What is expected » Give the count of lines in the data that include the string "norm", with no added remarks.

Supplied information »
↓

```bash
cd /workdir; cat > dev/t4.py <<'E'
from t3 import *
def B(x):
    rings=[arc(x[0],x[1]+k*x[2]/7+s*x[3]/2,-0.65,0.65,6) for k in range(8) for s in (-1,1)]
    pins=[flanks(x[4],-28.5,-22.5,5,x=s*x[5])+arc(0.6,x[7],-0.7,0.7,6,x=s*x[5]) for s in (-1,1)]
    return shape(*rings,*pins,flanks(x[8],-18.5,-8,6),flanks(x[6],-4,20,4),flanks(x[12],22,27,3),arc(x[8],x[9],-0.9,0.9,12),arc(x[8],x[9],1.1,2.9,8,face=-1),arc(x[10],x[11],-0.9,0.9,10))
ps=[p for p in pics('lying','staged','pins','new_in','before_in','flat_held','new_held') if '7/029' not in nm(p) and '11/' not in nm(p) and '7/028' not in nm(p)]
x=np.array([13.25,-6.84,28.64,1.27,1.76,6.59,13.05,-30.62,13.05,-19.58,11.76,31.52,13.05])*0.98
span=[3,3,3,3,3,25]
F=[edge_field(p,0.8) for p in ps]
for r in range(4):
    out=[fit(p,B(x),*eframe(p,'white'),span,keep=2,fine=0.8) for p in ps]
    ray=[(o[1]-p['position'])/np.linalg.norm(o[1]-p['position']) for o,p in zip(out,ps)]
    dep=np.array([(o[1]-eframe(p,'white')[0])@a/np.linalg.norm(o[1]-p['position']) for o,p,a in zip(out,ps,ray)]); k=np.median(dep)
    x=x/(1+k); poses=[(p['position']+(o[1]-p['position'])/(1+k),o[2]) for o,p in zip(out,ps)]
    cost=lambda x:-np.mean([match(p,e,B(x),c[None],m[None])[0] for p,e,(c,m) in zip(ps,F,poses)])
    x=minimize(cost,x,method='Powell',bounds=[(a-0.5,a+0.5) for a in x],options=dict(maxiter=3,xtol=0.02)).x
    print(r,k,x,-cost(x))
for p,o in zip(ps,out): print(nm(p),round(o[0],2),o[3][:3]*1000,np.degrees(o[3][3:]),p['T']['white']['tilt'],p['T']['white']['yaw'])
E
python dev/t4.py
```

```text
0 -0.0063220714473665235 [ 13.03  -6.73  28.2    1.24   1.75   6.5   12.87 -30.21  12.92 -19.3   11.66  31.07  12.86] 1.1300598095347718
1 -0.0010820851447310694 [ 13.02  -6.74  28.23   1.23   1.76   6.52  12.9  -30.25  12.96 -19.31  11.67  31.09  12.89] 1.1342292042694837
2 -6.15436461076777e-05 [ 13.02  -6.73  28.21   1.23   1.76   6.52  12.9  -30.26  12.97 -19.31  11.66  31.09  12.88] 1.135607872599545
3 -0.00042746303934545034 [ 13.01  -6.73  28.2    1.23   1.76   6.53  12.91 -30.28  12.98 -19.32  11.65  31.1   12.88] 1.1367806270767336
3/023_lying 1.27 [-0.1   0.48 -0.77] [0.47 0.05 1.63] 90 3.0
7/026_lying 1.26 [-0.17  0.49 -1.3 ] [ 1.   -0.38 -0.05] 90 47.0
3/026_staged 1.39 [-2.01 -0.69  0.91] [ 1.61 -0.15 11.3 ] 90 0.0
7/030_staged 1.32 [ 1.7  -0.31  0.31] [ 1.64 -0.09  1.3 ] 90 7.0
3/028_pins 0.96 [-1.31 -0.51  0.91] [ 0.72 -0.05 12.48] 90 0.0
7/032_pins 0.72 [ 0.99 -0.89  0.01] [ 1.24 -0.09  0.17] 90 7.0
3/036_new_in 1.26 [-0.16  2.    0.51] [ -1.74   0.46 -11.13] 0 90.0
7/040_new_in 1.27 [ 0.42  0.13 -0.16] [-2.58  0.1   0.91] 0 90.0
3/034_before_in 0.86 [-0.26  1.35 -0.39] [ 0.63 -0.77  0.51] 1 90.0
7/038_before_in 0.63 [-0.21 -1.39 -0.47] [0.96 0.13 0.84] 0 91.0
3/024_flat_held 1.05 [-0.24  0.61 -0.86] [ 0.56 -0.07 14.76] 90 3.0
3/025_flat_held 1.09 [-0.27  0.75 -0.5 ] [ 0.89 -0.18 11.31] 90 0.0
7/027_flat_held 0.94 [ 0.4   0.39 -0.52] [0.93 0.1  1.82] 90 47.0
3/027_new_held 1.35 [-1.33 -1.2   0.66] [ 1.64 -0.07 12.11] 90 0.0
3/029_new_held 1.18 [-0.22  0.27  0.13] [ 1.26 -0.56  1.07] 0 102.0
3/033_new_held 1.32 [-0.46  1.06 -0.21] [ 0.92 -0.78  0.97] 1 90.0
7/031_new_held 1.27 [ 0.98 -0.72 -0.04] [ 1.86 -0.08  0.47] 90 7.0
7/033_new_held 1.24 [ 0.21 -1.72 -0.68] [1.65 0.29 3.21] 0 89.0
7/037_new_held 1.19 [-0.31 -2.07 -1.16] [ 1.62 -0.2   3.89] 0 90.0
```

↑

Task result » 2